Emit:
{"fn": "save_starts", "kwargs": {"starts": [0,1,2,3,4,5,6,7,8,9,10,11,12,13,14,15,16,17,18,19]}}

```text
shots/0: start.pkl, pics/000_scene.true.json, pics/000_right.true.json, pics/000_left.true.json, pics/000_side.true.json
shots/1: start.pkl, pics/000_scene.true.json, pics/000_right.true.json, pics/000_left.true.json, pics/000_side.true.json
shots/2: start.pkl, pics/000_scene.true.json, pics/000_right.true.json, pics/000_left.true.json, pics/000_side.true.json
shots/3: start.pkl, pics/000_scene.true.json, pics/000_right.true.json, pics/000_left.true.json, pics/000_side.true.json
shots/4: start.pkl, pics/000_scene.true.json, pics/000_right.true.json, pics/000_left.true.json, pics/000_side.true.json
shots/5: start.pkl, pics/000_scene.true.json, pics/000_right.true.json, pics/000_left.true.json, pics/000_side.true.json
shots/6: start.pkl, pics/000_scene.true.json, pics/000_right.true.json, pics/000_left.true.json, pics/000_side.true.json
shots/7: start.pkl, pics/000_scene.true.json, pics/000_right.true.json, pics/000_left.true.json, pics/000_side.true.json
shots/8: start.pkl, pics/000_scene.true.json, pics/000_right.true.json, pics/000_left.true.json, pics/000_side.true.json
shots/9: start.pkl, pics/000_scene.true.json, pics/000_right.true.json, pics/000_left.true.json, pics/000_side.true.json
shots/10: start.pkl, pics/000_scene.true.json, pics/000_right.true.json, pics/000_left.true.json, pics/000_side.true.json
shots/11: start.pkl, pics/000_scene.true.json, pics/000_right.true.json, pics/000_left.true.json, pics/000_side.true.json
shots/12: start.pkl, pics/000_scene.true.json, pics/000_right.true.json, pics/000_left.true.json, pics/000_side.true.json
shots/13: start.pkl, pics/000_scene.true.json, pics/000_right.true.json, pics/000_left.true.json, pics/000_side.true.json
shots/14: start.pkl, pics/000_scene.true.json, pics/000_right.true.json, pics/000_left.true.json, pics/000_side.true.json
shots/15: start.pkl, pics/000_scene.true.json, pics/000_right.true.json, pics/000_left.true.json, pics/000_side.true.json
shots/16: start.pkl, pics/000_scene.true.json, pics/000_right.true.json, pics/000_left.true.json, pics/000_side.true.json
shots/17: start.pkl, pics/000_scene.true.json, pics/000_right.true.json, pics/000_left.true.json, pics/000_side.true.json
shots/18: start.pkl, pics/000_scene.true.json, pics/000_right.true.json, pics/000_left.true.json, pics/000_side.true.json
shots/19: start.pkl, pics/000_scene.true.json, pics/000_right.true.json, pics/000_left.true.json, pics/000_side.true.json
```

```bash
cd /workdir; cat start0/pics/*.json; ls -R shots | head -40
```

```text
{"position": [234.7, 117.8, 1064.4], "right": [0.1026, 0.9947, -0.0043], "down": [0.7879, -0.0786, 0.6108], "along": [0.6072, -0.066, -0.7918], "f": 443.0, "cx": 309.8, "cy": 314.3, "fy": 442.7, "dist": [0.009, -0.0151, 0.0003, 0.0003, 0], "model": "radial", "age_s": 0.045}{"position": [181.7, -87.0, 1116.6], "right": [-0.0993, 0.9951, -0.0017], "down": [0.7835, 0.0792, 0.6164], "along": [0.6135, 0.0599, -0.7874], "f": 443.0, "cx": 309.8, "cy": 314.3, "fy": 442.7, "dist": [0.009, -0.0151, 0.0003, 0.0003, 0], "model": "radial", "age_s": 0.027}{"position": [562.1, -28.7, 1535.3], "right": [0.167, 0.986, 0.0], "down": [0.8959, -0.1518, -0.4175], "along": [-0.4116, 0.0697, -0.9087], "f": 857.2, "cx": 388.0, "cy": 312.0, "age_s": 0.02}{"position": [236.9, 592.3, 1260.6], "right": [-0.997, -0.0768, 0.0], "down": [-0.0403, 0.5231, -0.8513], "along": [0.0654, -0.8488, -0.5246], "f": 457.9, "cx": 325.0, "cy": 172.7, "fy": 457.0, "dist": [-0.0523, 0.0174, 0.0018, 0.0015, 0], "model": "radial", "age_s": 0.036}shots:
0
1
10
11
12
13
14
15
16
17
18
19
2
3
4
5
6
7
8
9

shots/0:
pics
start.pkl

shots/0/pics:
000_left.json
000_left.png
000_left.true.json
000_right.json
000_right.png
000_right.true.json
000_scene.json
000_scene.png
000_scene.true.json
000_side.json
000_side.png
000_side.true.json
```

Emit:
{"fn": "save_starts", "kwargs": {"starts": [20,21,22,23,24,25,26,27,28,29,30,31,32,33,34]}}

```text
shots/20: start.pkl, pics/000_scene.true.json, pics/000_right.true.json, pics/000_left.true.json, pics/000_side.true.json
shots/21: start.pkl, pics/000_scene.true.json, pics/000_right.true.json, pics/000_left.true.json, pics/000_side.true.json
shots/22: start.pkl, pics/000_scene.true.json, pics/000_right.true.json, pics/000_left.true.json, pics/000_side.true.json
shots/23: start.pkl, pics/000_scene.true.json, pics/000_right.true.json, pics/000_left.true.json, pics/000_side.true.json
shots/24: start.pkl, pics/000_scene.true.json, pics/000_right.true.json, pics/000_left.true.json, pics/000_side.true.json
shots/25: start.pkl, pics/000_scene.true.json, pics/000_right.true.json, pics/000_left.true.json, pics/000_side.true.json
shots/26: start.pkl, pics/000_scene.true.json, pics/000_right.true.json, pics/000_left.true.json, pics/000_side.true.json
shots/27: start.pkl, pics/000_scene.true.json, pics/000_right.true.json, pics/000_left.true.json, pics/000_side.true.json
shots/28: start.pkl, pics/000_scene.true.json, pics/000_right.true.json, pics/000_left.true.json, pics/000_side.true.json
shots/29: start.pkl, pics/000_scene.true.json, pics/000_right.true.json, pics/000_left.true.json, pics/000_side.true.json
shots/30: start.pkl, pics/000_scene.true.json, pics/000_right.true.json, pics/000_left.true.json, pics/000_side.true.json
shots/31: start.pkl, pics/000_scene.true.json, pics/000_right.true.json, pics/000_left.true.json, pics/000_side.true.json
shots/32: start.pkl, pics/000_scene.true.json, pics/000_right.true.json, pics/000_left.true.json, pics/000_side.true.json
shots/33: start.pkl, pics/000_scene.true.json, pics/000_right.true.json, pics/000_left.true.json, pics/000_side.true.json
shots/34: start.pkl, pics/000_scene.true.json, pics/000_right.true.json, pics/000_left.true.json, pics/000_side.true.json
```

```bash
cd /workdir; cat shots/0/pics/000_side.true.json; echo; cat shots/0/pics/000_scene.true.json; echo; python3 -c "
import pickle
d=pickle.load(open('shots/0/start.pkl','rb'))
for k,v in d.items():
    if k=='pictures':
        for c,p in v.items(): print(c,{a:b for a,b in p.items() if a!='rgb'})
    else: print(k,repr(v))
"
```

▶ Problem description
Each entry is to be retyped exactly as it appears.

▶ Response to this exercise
Emit:
{"fn": "save_starts", "kwargs": {"starts": [0,1,2,3,4,5,6,7,8,9,10,11,12,13,14,15,16,17,18,19]}}

```text
shots/0: start.pkl, pics/000_scene.true.json, pics/000_right.true.json, pics/000_left.true.json, pics/000_side.true.json
shots/1: start.pkl, pics/000_scene.true.json, pics/000_right.true.json, pics/000_left.true.json, pics/000_side.true.json
shots/2: start.pkl, pics/000_scene.true.json, pics/000_right.true.json, pics/000_left.true.json, pics/000_side.true.json
shots/3: start.pkl, pics/000_scene.true.json, pics/000_right.true.json, pics/000_left.true.json, pics/000_side.true.json
shots/4: start.pkl, pics/000_scene.true.json, pics/000_right.true.json, pics/000_left.true.json, pics/000_side.true.json
shots/5: start.pkl, pics/000_scene.true.json, pics/000_right.true.json, pics/000_left.true.json, pics/000_side.true.json
shots/6: start.pkl, pics/000_scene.true.json, pics/000_right.true.json, pics/000_left.true.json, pics/000_side.true.json
shots/7: start.pkl, pics/000_scene.true.json, pics/000_right.true.json, pics/000_left.true.json, pics/000_side.true.json
shots/8: start.pkl, pics/000_scene.true.json, pics/000_right.true.json, pics/000_left.true.json, pics/000_side.true.json
shots/9: start.pkl, pics/000_scene.true.json, pics/000_right.true.json, pics/000_left.true.json, pics/000_side.true.json
shots/10: start.pkl, pics/000_scene.true.json, pics/000_right.true.json, pics/000_left.true.json, pics/000_side.true.json
shots/11: start.pkl, pics/000_scene.true.json, pics/000_right.true.json, pics/000_left.true.json, pics/000_side.true.json
shots/12: start.pkl, pics/000_scene.true.json, pics/000_right.true.json, pics/000_left.true.json, pics/000_side.true.json
shots/13: start.pkl, pics/000_scene.true.json, pics/000_right.true.json, pics/000_left.true.json, pics/000_side.true.json
shots/14: start.pkl, pics/000_scene.true.json, pics/000_right.true.json, pics/000_left.true.json, pics/000_side.true.json
shots/15: start.pkl, pics/000_scene.true.json, pics/000_right.true.json, pics/000_left.true.json, pics/000_side.true.json
shots/16: start.pkl, pics/000_scene.true.json, pics/000_right.true.json, pics/000_left.true.json, pics/000_side.true.json
shots/17: start.pkl, pics/000_scene.true.json, pics/000_right.true.json, pics/000_left.true.json, pics/000_side.true.json
shots/18: start.pkl, pics/000_scene.true.json, pics/000_right.true.json, pics/000_left.true.json, pics/000_side.true.json
shots/19: start.pkl, pics/000_scene.true.json, pics/000_right.true.json, pics/000_left.true.json, pics/000_side.true.json
```

```bash
cd /workdir; cat start0/pics/*.json; ls -R shots | head -40
```

```text
{"position": [234.7, 117.8, 1064.4], "right": [0.1026, 0.9947, -0.0043], "down": [0.7879, -0.0786, 0.6108], "along": [0.6072, -0.066, -0.7918], "f": 443.0, "cx": 309.8, "cy": 314.3, "fy": 442.7, "dist": [0.009, -0.0151, 0.0003, 0.0003, 0], "model": "radial", "age_s": 0.045}{"position": [181.7, -87.0, 1116.6], "right": [-0.0993, 0.9951, -0.0017], "down": [0.7835, 0.0792, 0.6164], "along": [0.6135, 0.0599, -0.7874], "f": 443.0, "cx": 309.8, "cy": 314.3, "fy": 442.7, "dist": [0.009, -0.0151, 0.0003, 0.0003, 0], "model": "radial", "age_s": 0.027}{"position": [562.1, -28.7, 1535.3], "right": [0.167, 0.986, 0.0], "down": [0.8959, -0.1518, -0.4175], "along": [-0.4116, 0.0697, -0.9087], "f": 857.2, "cx": 388.0, "cy": 312.0, "age_s": 0.02}{"position": [236.9, 592.3, 1260.6], "right": [-0.997, -0.0768, 0.0], "down": [-0.0403, 0.5231, -0.8513], "along": [0.0654, -0.8488, -0.5246], "f": 457.9, "cx": 325.0, "cy": 172.7, "fy": 457.0, "dist": [-0.0523, 0.0174, 0.0018, 0.0015, 0], "model": "radial", "age_s": 0.036}shots:
0
1
10
11
12
13
14
15
16
17
18
19
2
3
4
5
6
7
8
9

shots/0:
pics
start.pkl

shots/0/pics:
000_left.json
000_left.png
000_left.true.json
000_right.json
000_right.png
000_right.true.json
000_scene.json
000_scene.png
000_scene.true.json
000_side.json
000_side.png
000_side.true.json
```

Emit:
{"fn": "save_starts", "kwargs": {"starts": [20,21,22,23,24,25,26,27,28,29,30,31,32,33,34]}}

```text
shots/20: start.pkl, pics/000_scene.true.json, pics/000_right.true.json, pics/000_left.true.json, pics/000_side.true.json
shots/21: start.pkl, pics/000_scene.true.json, pics/000_right.true.json, pics/000_left.true.json, pics/000_side.true.json
shots/22: start.pkl, pics/000_scene.true.json, pics/000_right.true.json, pics/000_left.true.json, pics/000_side.true.json
shots/23: start.pkl, pics/000_scene.true.json, pics/000_right.true.json, pics/000_left.true.json, pics/000_side.true.json
shots/24: start.pkl, pics/000_scene.true.json, pics/000_right.true.json, pics/000_left.true.json, pics/000_side.true.json
shots/25: start.pkl, pics/000_scene.true.json, pics/000_right.true.json, pics/000_left.true.json, pics/000_side.true.json
shots/26: start.pkl, pics/000_scene.true.json, pics/000_right.true.json, pics/000_left.true.json, pics/000_side.true.json
shots/27: start.pkl, pics/000_scene.true.json, pics/000_right.true.json, pics/000_left.true.json, pics/000_side.true.json
shots/28: start.pkl, pics/000_scene.true.json, pics/000_right.true.json, pics/000_left.true.json, pics/000_side.true.json
shots/29: start.pkl, pics/000_scene.true.json, pics/000_right.true.json, pics/000_left.true.json, pics/000_side.true.json
shots/30: start.pkl, pics/000_scene.true.json, pics/000_right.true.json, pics/000_left.true.json, pics/000_side.true.json
shots/31: start.pkl, pics/000_scene.true.json, pics/000_right.true.json, pics/000_left.true.json, pics/000_side.true.json
shots/32: start.pkl, pics/000_scene.true.json, pics/000_right.true.json, pics/000_left.true.json, pics/000_side.true.json
shots/33: start.pkl, pics/000_scene.true.json, pics/000_right.true.json, pics/000_left.true.json, pics/000_side.true.json
shots/34: start.pkl, pics/000_scene.true.json, pics/000_right.true.json, pics/000_left.true.json, pics/000_side.true.json
```

```bash
cd /workdir; cat shots/0/pics/000_side.true.json; echo; cat shots/0/pics/000_scene.true.json; echo; python3 -c "
import pickle
d=pickle.load(open('shots/0/start.pkl','rb'))
for k,v in d.items():
    if k=='pictures':
        for c,p in v.items(): print(c,{a:b for a,b in p.items() if a!='rgb'})
    else: print(k,repr(v))
"
```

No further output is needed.